Они объехали поемные покосы, и на обратном пути по дороге к Большим Пустошам Русаков свернул на лесную делянку. Зимой тут заготавливали лес, и теперь сосновые хлысты лежали, сложенные в штабеля, поблескивая на солнце своими янтарными комлями. Русаков обошел делянку, чего-то молча подсчитал, потом спросил Емельяна:

— Ты какой дом будешь ставить? Наверное, пятистенный?

— Не знаю еще, Иван Трофимович.

— Ты не думал, так я за тебя подумал. И выходит, не сегодня завтра придешь просить лес. Правильно говорю?

— Ежели, Иван Трофимович, по-честному, — правильно.

— Ну вот, видишь… Советую — пятистенный, трехкомнатный. Тебе еще учиться, и жене будущей не миновать. Да нынче мало уже кто на одну горницу дом строит. Так что можешь подавать на лес заявление. От себя и от невесты тоже…

— Нет, я лучше от себя одного.

— А невеста?

— Она вроде как есть, и вроде как нет ее еще.

— Так не бывает, Емельян.

— Бывает, Иван Трофимович! Я за ней куда хочешь готов идти, а вот она — не знаю, согласна ли?

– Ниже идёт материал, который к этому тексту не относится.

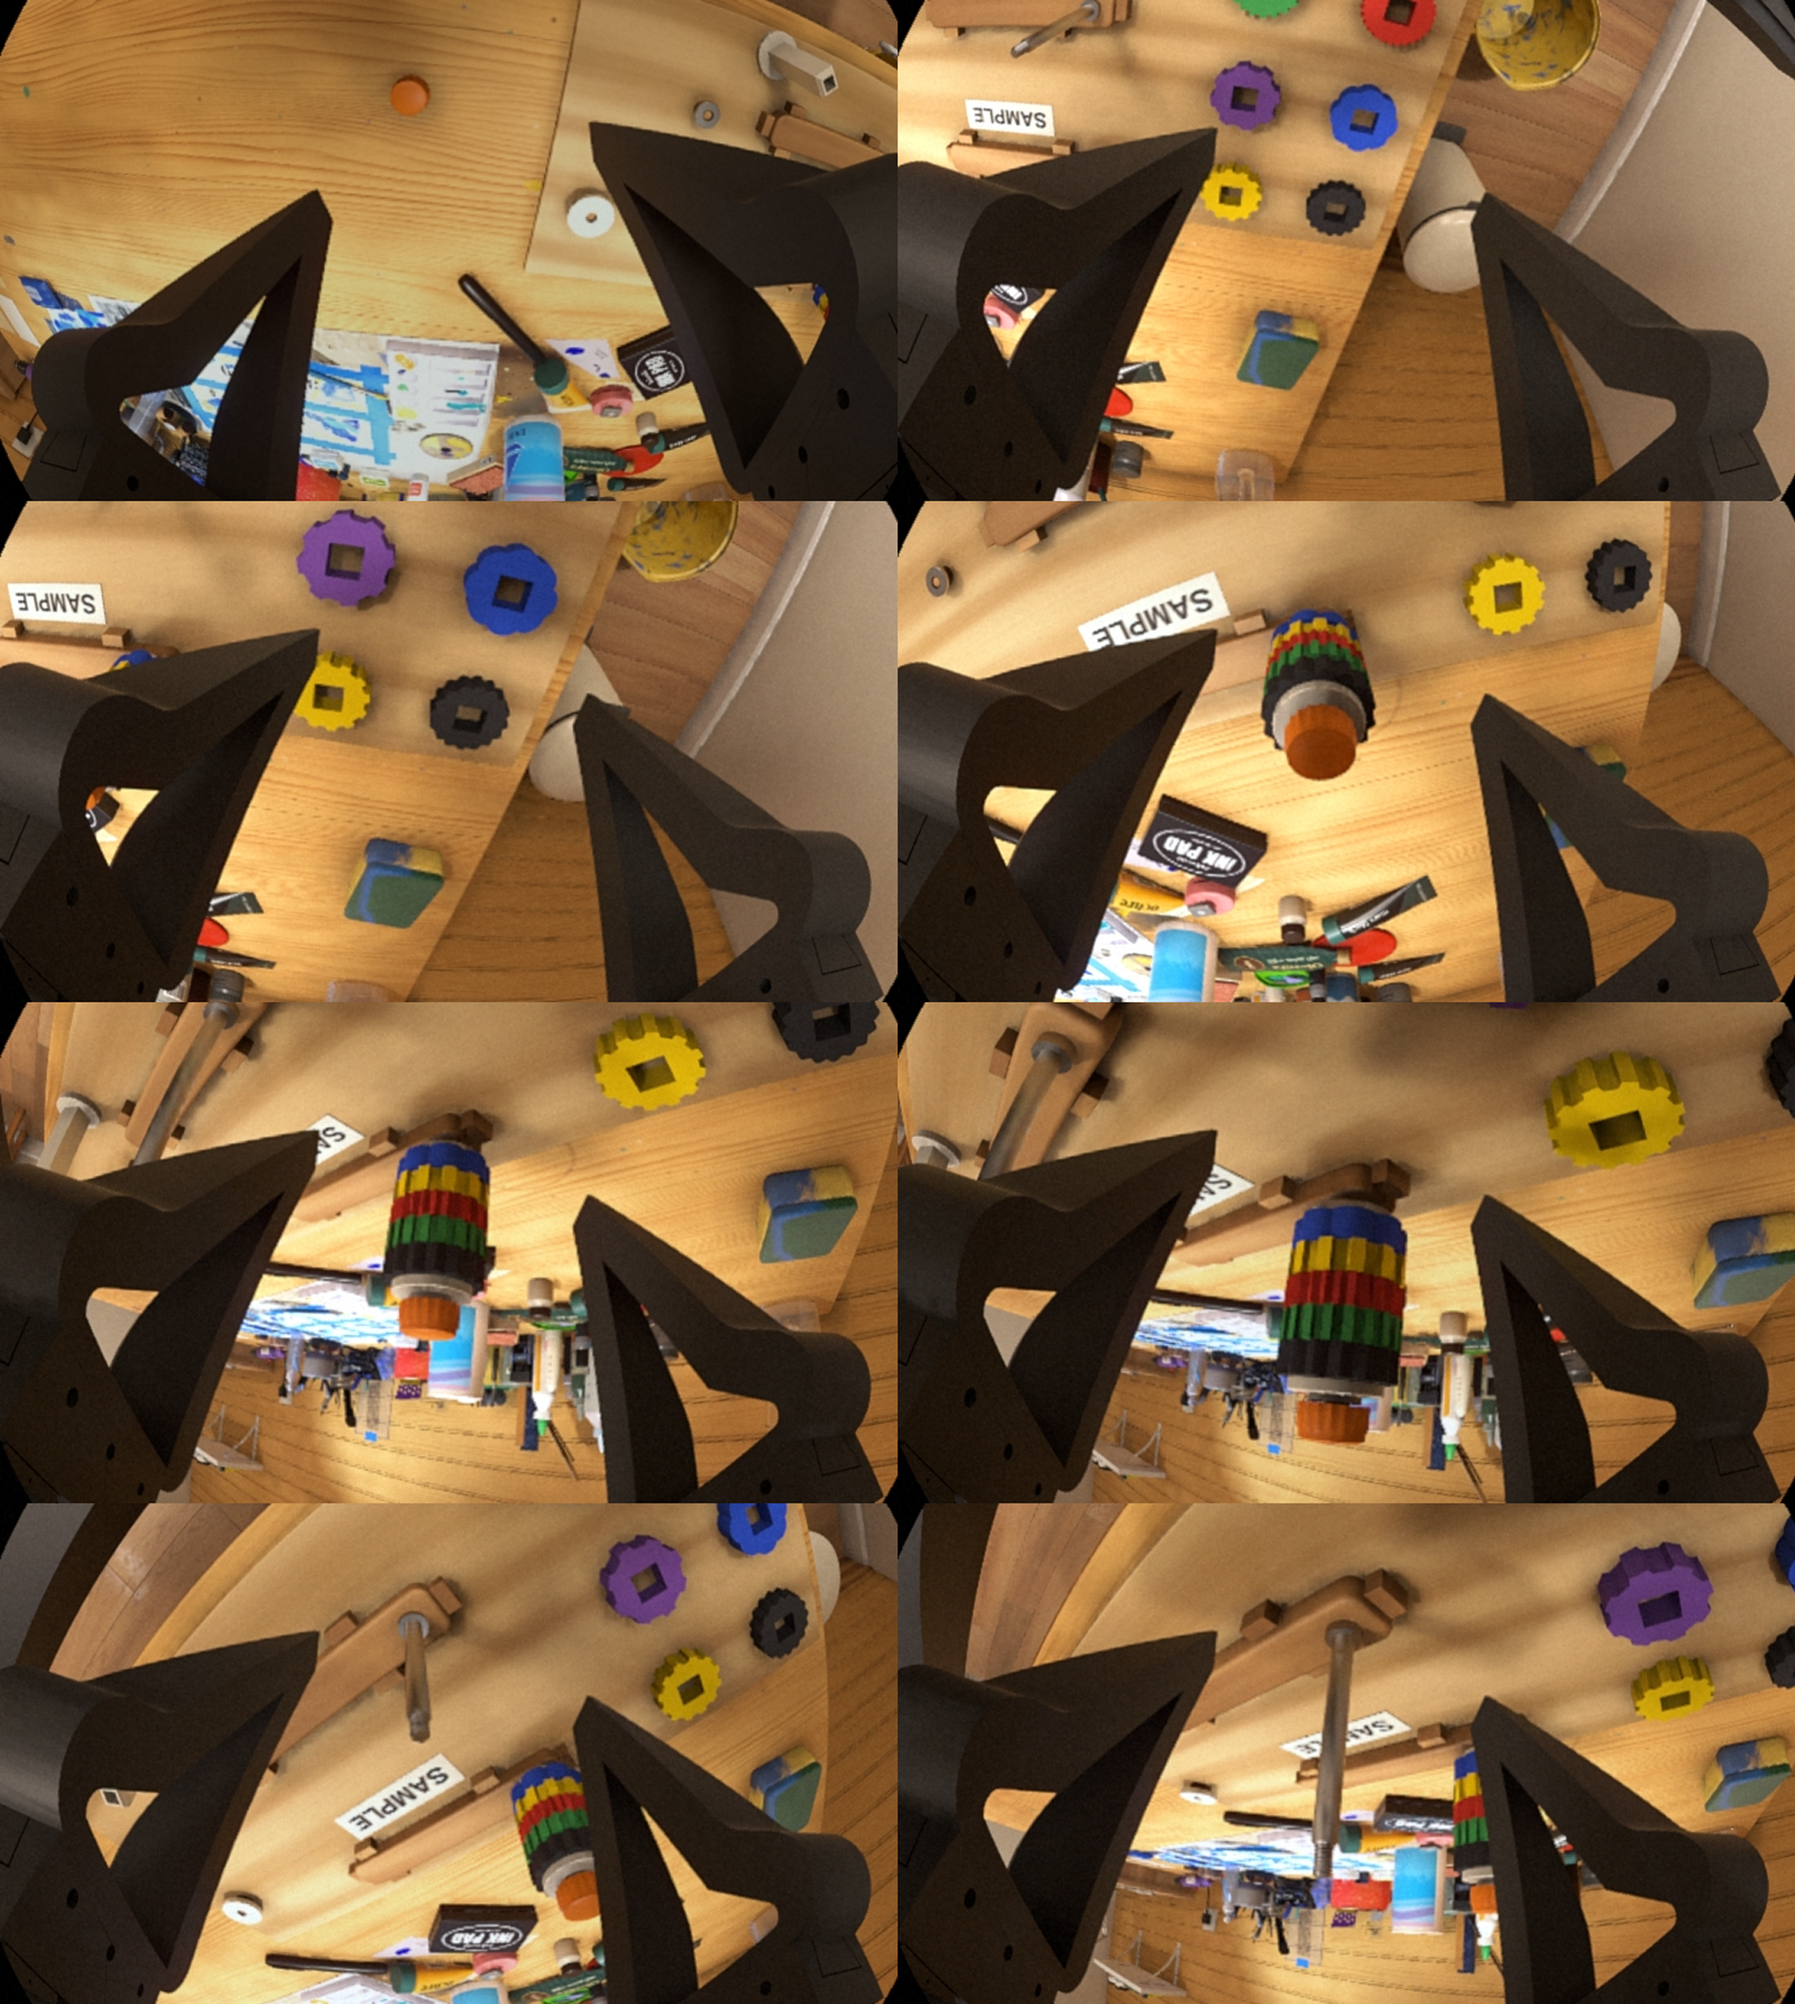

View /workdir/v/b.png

— Согласится! Будь спокоен. Присмотрел-то кого? — Таню Орешину, Иван Трофимович…

— Скажи пожалуйста, — удивился Русаков, хотя ничего неожиданного в признании Емельяна не было. Ему уже было известно, что кормовоз не раз заглядывал на молокоприемный пункт. — Высоко берешь.

— Так вышло… Это меня и смущает… Может, я ей не по крылу? Думает доктором быть…

— А ты агрономом-кормовиком — как раз пара!